Proportion Difference

The difference in proportions is a comparative statistic that allows us to analyze the variance between two groups with respect to a particular characteristic—in this case, the tendency to haggle. In simple terms, we're looking at whether one group is more likely to exhibit a behavior than another and by how much.
In the worked-out exercise, the proportion difference is highlighted by comparing the likelihood of bargaining between two distinct age groups. Mathematically, this difference is calculated as \(\hat{p}_1 - \hat{p}_2\). This gives us a preliminary idea of the disparity before accounting for the potential variability in the samples. It is important to emphasize that the proportion difference alone doesn't account for sample size or the distribution of the sample data, which is why we compute a confidence interval to understand the range of possible differences given a level of confidence.
Explicit communication with students about how sample size and variability can affect the proportion difference, and ultimately the confidence interval, is paramount. Larger samples, for instance, tend to provide more accurate estimates of the population parameter, as they reduce the impact of outliers and random variations. Encouraging students to critically evaluate these factors deepens their understanding of statistical analysis.
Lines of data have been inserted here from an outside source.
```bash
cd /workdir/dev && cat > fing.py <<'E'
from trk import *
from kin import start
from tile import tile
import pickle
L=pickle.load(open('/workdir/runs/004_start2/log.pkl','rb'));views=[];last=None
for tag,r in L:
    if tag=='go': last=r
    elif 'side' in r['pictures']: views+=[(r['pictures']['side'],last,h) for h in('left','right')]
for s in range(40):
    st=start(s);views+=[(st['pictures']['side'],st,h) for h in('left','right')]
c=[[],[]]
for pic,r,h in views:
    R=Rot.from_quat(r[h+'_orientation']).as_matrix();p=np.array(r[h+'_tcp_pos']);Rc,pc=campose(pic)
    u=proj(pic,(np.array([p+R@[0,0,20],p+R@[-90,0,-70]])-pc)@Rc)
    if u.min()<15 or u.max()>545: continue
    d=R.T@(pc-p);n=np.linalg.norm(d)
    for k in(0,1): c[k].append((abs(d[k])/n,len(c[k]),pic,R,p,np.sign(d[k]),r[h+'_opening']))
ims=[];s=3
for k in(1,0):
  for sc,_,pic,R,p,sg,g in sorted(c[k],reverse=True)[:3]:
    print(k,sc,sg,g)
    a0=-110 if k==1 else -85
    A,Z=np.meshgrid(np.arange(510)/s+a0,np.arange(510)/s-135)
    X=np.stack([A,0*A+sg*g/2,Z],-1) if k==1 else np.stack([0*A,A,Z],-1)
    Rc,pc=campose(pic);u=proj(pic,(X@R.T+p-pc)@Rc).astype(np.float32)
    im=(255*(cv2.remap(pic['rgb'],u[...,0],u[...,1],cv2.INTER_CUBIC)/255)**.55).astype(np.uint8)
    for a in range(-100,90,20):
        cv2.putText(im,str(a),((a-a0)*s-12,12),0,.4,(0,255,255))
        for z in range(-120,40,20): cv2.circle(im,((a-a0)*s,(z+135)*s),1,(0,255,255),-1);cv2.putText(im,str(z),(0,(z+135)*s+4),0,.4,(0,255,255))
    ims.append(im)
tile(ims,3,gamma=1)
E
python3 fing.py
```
• Explain the formula for computing the difference in proportions (\(\hat{p}_1 - \hat{p}_2\)).
• Discuss the importance of sample sizes in determining the accuracy of the proportion difference.
• Emphasize the relevance of the proportion difference in a real-world context, such as decision-making or policy development.

Statistical Significance

Statistical significance plays a key role in hypothesis testing and helps researchers decide if a result is likely due to chance or if it reflects a true effect in the population. In the textbook solution, the finding that the confidence interval for the difference in haggling proportions between the two age groups does not include zero suggests that the observed difference is statistically significant. This means that the likelihood of observing such a difference if there were actually no difference in the population is very small, typically less than 5% given a 95% confidence interval.
Educationally, it's imperative to convey to students that statistical significance is not only about the numbers but also about the context. A difference could be statistically significant but not necessarily meaningful in a practical sense. For example, a very small difference in proportions could be statistically significant with a large sample size, but it may not be of practical importance.
Conversely, students should also be aware that a statistically significant result does not prove that one variable causes changes in another—only that there is an association. Correlation does not imply causation, and this distinction is critical in data interpretation.

• Define statistical significance and its connection to the confidence interval.
• Teach the difference between statistical significance and practical significance.
• Clarify why statistical significance does not establish causation.
• Explain the role of the p-value and the alpha level in assessing significance.